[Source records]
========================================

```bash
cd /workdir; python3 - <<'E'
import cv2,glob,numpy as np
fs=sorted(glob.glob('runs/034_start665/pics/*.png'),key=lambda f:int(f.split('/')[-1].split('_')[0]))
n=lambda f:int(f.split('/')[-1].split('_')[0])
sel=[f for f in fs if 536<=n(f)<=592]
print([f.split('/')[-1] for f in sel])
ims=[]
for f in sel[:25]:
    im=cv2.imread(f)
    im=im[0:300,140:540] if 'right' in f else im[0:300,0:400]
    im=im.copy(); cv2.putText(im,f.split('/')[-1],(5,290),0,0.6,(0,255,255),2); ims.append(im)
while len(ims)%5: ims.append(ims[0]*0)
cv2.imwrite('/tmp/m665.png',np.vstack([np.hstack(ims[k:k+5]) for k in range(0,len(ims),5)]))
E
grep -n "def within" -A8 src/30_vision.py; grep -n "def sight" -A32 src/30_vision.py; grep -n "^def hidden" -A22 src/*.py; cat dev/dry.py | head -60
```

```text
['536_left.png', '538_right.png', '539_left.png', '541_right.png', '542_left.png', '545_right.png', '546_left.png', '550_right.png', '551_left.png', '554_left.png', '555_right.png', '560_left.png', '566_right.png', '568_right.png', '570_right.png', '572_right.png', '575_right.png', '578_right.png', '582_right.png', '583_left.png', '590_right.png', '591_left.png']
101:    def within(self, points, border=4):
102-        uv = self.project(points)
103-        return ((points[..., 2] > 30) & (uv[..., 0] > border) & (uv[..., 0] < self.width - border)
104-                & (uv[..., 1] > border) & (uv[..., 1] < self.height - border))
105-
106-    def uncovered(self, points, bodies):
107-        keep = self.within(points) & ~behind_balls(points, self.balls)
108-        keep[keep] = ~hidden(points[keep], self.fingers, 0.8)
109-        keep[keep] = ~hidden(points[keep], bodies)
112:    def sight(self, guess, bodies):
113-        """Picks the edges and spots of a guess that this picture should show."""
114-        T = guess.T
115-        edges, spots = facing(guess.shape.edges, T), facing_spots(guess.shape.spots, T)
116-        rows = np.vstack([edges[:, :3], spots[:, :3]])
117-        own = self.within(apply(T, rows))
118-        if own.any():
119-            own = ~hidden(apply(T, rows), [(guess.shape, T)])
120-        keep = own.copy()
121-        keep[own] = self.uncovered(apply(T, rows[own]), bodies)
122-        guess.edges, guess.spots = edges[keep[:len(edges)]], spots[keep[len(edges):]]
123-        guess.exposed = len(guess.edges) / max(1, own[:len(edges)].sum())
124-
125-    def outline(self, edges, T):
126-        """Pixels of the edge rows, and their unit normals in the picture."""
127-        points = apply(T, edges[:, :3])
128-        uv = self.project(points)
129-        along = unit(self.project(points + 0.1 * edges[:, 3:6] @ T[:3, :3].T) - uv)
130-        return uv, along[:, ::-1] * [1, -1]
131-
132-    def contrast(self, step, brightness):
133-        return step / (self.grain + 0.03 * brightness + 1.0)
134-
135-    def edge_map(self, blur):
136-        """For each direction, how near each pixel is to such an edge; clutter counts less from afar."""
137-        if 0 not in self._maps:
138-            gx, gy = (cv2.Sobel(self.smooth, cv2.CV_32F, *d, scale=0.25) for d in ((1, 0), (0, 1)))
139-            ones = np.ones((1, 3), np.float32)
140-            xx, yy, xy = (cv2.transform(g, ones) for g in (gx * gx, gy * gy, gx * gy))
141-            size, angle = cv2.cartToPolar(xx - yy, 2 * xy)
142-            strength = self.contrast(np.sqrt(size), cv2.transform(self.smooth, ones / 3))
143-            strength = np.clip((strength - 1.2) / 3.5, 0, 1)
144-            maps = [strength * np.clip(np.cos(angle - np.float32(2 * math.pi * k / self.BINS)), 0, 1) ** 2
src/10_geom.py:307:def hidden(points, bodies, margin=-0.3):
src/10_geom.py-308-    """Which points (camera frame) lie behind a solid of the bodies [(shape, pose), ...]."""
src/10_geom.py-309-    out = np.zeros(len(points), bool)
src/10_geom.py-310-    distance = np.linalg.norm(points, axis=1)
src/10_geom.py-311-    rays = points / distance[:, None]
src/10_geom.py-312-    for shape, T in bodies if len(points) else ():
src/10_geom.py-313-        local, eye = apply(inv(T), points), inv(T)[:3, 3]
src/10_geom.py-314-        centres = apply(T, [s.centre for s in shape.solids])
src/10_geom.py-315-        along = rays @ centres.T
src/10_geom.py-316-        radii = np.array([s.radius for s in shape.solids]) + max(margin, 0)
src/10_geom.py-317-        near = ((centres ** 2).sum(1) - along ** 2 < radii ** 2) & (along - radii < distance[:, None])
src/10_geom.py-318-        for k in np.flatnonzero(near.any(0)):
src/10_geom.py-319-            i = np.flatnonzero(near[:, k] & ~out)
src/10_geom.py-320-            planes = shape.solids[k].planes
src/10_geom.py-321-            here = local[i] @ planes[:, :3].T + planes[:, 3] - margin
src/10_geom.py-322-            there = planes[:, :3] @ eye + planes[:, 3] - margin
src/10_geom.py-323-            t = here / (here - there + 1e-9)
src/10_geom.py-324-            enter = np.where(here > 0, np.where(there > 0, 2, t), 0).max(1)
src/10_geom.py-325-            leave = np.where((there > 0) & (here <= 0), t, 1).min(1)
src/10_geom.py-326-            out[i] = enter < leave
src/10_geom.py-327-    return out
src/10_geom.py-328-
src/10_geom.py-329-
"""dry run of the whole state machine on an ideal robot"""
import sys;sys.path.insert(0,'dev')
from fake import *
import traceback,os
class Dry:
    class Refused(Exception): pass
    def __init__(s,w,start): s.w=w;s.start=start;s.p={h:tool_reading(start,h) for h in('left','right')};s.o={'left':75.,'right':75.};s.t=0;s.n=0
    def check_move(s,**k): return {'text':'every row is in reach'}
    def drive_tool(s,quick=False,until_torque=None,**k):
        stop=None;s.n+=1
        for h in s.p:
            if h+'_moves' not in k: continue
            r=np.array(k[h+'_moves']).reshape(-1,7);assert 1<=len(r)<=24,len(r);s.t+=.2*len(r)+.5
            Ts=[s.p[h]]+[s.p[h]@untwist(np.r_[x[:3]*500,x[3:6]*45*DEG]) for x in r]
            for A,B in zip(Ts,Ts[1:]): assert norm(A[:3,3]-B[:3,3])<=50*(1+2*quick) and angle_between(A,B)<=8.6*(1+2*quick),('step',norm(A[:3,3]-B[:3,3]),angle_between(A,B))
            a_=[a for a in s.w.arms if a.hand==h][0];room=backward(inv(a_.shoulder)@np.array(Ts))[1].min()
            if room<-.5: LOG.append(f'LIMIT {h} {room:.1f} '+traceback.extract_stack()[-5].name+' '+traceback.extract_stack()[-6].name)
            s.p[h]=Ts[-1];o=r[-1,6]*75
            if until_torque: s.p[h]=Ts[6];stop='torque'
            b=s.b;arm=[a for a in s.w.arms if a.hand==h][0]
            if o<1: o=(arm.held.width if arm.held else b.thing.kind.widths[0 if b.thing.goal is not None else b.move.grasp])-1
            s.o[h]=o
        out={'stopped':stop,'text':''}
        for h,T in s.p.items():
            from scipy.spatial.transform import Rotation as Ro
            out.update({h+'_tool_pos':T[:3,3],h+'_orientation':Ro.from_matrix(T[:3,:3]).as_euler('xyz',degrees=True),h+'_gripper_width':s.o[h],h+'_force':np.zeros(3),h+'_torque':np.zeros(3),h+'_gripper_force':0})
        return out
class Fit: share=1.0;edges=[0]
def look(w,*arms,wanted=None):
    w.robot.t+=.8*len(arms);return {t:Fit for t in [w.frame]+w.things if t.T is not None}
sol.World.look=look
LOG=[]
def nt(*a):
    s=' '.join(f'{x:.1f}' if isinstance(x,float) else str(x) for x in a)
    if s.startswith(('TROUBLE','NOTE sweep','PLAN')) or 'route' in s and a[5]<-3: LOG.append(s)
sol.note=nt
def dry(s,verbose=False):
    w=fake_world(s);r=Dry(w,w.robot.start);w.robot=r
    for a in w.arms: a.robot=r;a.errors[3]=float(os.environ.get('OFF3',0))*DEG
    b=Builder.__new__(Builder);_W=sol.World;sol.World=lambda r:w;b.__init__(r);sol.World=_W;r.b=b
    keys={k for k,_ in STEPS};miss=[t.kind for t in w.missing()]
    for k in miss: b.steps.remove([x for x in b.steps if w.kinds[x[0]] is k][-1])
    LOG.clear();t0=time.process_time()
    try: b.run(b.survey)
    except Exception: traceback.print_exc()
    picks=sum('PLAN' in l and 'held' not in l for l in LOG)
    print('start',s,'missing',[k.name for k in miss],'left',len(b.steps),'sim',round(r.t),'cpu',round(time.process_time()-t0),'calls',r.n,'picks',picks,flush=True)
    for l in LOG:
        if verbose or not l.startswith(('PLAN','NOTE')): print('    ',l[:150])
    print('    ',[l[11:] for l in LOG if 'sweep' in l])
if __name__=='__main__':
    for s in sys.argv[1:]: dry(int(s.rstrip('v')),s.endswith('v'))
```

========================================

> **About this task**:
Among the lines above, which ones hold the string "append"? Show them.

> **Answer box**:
    im=im.copy(); cv2.putText(im,f.split('/')[-1],(5,290),0,0.6,(0,255,255),2); ims.append(im)
while len(ims)%5: ims.append(ims[0]*0)
            if room<-.5: LOG.append(f'LIMIT {h} {room:.1f} '+traceback.extract_stack()[-5].name+' '+traceback.extract_stack()[-6].name)
    if s.startswith(('TROUBLE','NOTE sweep','PLAN')) or 'route' in s and a[5]<-3: LOG.append(s)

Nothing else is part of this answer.